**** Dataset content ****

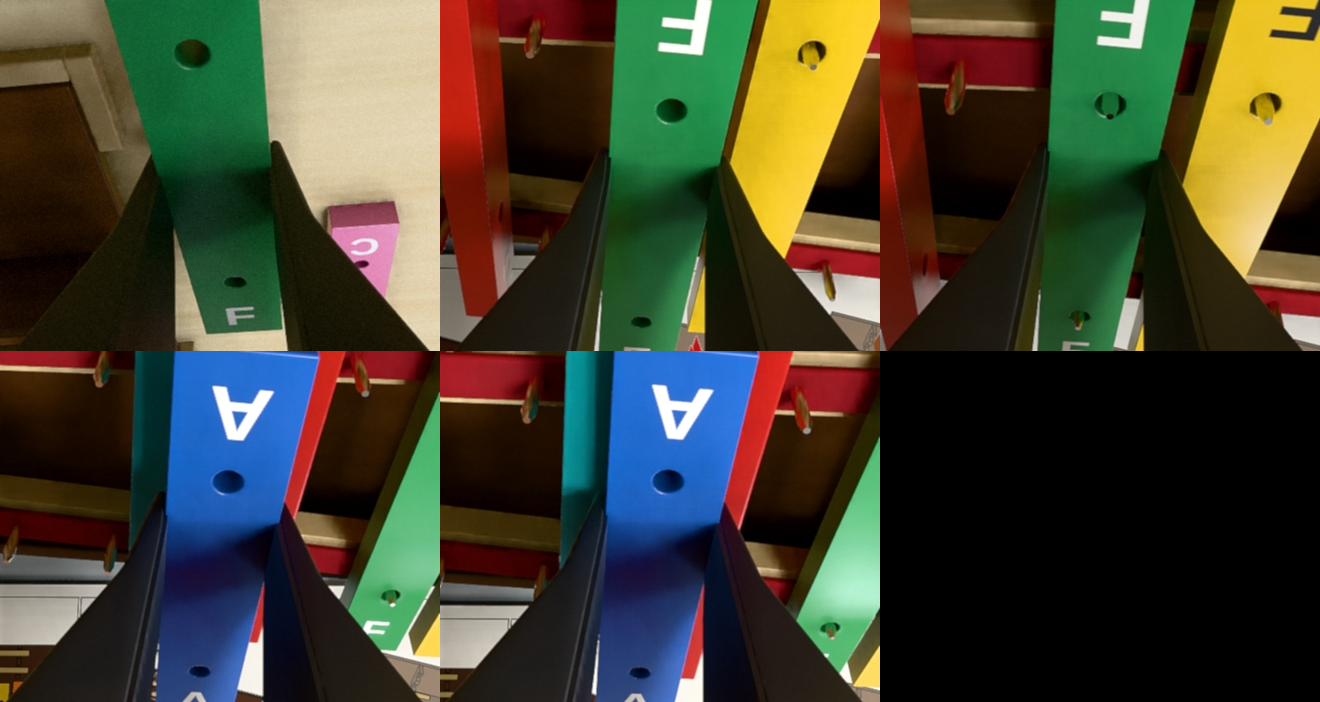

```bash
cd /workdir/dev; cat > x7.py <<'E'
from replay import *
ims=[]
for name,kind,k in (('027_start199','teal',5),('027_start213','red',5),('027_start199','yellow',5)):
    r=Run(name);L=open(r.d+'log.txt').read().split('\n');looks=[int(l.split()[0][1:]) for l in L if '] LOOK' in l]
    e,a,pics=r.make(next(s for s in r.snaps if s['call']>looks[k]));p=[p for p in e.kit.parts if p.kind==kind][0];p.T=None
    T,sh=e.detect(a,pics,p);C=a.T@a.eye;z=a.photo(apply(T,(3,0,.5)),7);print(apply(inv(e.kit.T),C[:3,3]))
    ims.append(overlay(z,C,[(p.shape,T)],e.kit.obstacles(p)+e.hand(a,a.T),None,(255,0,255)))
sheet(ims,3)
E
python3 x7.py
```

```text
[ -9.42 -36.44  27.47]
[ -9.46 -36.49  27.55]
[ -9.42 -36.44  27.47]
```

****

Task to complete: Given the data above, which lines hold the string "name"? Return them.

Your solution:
for name,kind,k in (('027_start199','teal',5),('027_start213','red',5),('027_start199','yellow',5)):
    r=Run(name);L=open(r.d+'log.txt').read().split('\n');looks=[int(l.split()[0][1:]) for l in L if '] LOOK' in l]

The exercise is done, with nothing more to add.